And Benjamin... I thought we would be keeping our friendship like how it was in the beginning between us back in Colorado, but it didn't happen. Somehow I thought it's good this way, only texting each other once in a week or two, saying, Hi, Hello, How are you doing, Had food, How's school ect. Because, even with my heart, it wasn't like how I thought it would be; every time I remember Benjamin, my heartstrings tighten up. So the more we are distant, the more better.
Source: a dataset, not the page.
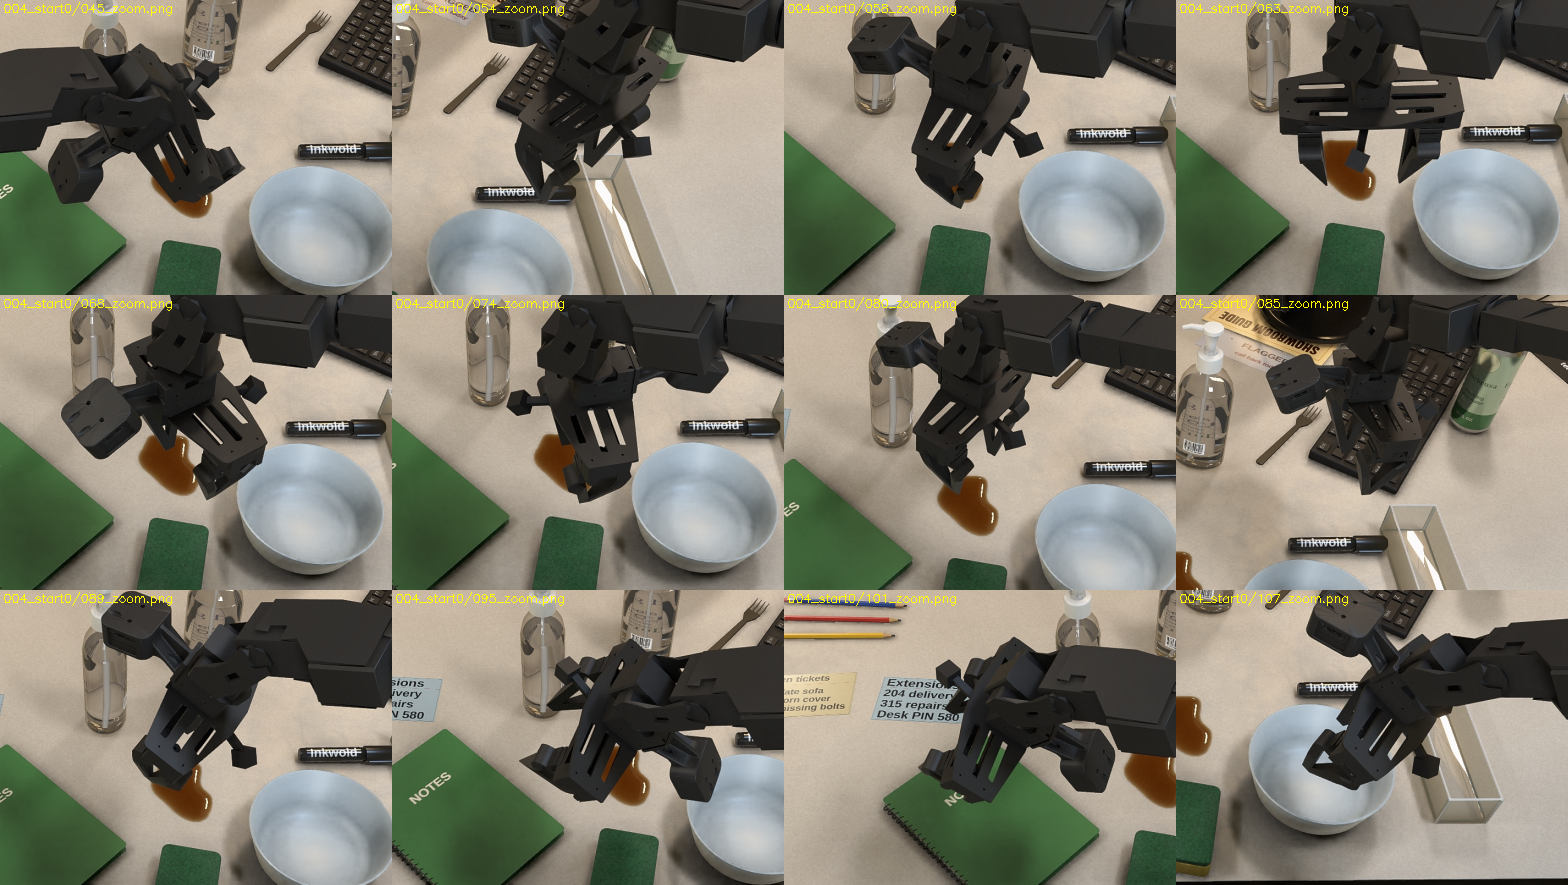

As a part of preparing myself for God, for a period of time, I decided to shut myself from reading any books but Bible and same for movies, only biblical and faith based ones. I found more time for these and listening to Christian music and sometimes singing the songs by myself, playing the piano.
Choosing God's will above yours is what surrendering is, in a way. Letting God's will to be done –though we might not actually feels to be satisfied with it– is also surrendering, in a way. Humbling yourself and being nothing but a fool in front of God is surrendering, in a way.
All these things, that I once wondered how to do or how is it done, came to me, for me, when I was in need. And I realized that, it's not the healthy that needs a healer but the sick. And I came to know more about God, as the one being in need of him, broken, unlike some months ago, where I didn't realize I need God more and more than I already do.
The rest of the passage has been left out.